Когда за ними явились санитары с носилками, сестры Регины не было в палате. Хольта несли вниз по лестнице, а он думал: жаль, что не пришлось с ней проститься…
Его поместили с Гомулкой в отдельном купе. Вольцов лежал по соседству. Через тонкую перегородку купе Хольт слышал, как он кого-то честил:
— Мослы-то подбери, дурья голова!
Персонал попался какой-то неприветливый, угрюмый.
Наутро они были в Праге. Хольт всю ночь не сомкнул глаз. Толчки причиняли ему боль. Гомулка тоже чувствовал себя отвратительно. Между Прагой и Дрезденом поезд часто и подолгу стоял на перегонах. Более суток они тащились до Шандау, а там еще целый день проторчали на запасном пути. Лишь на следующее утро поезд прибыл наконец в Дрезден. На санитарных машинах их доставили в большой тыловой госпиталь. Хольт, Вольцов и Гомулка снова лежали койка к койке в одной палате.

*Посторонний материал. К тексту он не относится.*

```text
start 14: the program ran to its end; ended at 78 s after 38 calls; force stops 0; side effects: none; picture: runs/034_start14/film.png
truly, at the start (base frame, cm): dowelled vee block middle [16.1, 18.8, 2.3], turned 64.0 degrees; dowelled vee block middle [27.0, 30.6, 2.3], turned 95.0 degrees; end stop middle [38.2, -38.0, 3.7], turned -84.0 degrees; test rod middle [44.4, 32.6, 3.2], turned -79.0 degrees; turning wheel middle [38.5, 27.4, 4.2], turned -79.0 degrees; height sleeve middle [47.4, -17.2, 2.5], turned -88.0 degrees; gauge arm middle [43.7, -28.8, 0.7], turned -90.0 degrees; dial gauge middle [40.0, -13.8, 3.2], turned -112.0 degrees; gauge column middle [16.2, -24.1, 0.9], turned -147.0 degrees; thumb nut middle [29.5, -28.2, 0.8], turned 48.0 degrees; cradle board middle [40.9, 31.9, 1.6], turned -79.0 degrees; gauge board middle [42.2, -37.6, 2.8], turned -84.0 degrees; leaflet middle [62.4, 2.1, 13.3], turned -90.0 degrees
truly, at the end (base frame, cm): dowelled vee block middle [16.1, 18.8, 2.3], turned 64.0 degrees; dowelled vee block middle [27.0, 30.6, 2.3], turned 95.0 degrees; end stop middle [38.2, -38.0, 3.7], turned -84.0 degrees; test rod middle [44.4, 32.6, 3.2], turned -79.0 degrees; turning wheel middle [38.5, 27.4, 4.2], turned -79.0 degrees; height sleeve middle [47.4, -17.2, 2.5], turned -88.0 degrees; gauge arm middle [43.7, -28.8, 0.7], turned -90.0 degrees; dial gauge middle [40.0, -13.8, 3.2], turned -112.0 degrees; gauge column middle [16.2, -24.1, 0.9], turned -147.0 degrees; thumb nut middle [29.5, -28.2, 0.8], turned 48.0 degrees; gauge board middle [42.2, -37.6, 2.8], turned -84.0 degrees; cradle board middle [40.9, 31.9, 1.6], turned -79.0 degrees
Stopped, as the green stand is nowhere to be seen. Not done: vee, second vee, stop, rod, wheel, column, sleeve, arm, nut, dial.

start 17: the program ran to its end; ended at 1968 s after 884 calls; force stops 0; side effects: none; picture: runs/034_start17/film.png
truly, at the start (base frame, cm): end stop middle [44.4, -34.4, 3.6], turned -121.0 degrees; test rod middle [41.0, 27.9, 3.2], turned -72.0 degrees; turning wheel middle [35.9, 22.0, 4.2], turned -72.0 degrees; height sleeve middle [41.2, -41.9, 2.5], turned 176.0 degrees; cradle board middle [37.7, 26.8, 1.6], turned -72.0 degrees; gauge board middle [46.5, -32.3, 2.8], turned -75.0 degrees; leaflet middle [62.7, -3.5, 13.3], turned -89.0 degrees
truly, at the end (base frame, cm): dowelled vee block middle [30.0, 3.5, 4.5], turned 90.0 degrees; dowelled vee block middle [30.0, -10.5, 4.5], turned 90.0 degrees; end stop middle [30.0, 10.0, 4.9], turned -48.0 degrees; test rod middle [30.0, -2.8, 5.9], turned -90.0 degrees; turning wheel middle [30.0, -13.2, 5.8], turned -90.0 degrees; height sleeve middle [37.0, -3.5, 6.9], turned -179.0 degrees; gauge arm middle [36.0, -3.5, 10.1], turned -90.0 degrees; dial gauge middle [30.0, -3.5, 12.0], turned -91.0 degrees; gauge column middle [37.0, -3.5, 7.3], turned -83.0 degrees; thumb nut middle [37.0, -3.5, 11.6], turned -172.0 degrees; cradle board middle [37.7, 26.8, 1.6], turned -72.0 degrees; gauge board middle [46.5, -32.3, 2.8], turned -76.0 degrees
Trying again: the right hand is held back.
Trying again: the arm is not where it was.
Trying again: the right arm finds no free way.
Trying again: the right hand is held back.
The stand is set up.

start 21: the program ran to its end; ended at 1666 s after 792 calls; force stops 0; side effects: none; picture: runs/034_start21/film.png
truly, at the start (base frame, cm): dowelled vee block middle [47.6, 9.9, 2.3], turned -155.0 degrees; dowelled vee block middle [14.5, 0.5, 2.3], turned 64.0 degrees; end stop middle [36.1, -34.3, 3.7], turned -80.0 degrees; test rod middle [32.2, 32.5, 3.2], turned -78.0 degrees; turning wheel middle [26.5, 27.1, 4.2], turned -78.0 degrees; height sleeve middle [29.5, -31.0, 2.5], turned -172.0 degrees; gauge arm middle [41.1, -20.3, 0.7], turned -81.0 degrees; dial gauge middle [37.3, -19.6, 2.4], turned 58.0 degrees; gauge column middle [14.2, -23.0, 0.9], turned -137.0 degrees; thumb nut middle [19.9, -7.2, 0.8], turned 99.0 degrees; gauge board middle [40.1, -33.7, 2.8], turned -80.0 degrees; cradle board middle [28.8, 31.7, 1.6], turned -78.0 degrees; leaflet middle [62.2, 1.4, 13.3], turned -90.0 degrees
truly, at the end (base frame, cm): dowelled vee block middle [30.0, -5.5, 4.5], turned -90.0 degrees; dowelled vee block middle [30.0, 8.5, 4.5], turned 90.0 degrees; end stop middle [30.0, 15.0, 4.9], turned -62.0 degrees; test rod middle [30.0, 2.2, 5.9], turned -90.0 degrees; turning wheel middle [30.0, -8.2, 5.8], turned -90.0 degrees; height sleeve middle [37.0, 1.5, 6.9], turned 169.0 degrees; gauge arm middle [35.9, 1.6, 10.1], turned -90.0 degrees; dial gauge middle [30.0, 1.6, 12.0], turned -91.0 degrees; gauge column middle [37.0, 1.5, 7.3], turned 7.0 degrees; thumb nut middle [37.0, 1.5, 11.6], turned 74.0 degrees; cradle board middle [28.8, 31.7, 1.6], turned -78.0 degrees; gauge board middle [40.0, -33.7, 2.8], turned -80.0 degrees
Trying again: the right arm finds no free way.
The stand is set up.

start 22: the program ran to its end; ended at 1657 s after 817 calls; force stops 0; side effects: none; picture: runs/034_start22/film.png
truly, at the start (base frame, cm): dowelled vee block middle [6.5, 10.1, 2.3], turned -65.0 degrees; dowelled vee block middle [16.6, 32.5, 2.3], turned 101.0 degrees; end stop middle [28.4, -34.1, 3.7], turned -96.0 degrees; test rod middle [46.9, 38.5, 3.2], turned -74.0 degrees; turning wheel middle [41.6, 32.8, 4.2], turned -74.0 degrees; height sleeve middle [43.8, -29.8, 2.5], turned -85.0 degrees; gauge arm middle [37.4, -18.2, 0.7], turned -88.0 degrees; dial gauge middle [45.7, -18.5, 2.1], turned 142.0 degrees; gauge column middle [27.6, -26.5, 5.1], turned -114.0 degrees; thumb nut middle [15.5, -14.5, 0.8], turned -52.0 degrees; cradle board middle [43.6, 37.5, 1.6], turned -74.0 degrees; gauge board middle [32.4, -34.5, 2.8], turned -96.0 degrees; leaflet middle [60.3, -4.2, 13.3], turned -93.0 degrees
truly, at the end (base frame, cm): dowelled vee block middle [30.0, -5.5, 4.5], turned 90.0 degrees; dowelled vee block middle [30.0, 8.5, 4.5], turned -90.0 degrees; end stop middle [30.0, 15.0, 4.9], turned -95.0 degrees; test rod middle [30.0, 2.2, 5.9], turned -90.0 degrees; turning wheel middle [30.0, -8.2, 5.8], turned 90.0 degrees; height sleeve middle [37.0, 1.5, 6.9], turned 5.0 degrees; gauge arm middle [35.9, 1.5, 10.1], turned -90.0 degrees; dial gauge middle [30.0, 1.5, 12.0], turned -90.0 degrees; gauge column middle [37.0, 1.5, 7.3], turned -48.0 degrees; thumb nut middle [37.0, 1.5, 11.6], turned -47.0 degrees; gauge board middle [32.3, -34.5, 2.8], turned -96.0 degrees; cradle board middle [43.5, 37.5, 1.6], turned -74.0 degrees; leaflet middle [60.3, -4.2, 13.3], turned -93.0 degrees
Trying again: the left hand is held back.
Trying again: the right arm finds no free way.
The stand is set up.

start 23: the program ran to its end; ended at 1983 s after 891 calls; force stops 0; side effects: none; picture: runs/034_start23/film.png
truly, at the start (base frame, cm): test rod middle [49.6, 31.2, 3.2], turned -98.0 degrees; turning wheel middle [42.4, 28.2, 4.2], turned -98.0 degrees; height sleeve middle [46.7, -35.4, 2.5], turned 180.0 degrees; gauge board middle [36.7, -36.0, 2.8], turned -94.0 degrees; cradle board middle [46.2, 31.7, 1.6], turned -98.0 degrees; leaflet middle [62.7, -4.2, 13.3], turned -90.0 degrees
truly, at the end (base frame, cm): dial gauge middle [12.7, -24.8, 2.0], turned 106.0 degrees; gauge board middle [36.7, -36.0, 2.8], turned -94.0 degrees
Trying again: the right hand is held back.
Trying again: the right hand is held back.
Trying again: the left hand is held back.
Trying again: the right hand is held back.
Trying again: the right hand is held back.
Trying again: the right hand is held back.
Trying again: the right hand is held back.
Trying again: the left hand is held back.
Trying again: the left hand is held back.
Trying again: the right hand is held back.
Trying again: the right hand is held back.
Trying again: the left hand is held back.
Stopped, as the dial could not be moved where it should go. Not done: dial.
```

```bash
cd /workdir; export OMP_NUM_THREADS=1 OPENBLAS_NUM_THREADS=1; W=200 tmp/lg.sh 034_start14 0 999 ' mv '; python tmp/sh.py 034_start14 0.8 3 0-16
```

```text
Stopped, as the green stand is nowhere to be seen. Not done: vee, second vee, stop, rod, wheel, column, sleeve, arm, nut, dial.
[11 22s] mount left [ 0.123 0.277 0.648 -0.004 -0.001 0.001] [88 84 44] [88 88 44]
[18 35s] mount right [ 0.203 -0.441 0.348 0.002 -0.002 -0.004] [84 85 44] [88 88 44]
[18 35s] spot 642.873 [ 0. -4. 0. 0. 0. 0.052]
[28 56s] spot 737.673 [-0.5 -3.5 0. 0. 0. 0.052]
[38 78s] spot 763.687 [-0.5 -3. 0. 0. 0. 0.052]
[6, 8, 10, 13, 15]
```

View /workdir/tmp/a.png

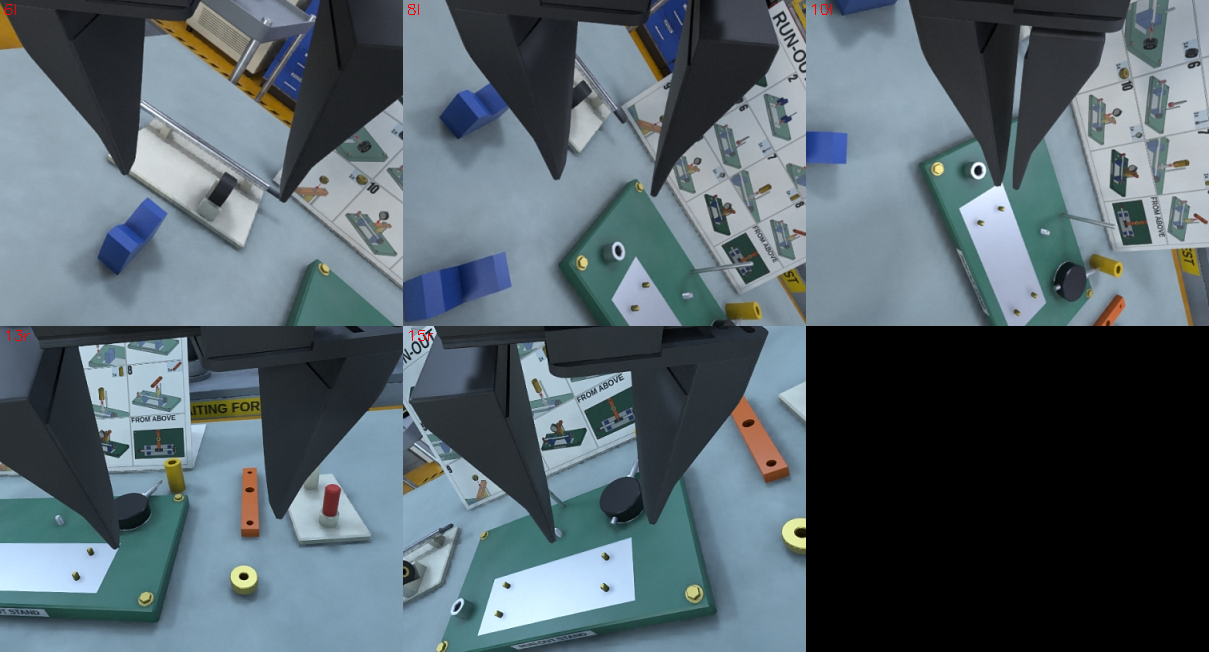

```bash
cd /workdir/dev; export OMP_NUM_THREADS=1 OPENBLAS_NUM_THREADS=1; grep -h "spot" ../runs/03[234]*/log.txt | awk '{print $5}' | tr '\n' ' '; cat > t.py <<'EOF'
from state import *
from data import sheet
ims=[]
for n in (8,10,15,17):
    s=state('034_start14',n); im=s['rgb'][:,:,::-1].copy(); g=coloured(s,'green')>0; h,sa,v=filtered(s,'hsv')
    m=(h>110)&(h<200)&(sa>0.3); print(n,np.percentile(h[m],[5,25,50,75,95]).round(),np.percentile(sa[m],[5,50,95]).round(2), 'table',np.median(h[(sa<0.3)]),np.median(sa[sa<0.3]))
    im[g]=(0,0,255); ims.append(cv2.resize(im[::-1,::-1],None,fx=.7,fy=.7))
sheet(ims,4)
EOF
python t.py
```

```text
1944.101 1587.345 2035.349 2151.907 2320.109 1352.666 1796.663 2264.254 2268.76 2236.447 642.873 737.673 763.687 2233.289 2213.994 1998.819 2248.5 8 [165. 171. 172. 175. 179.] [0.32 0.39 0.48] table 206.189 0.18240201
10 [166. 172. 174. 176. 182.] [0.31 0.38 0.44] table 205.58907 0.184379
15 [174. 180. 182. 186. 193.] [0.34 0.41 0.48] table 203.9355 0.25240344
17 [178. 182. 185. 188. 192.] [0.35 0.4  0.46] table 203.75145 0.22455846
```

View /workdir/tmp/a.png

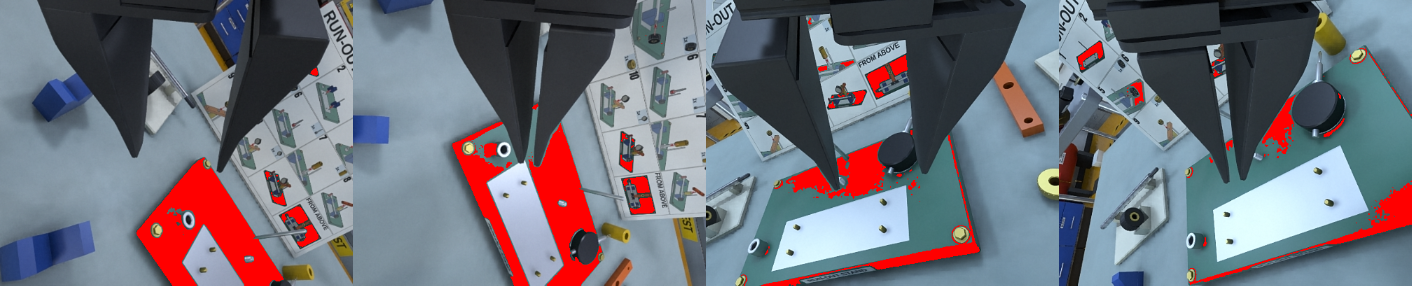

Из окон видна была Эльба. Жизнь в госпитале больше напоминала казарму, чем больницу. Через несколько дней Вольцов заявил:
— С меня хватит. Я выписываюсь!
Вечером он получил письмо от Феттера.
— Остатки роты опять вернули в лагерь, — сообщил он. — Феттер пишет, что его примерно в середине октября отпустят.
Два дня спустя Волъцов, одетый по-дорожному, стоял у постели Хольта. Они впервые расставались.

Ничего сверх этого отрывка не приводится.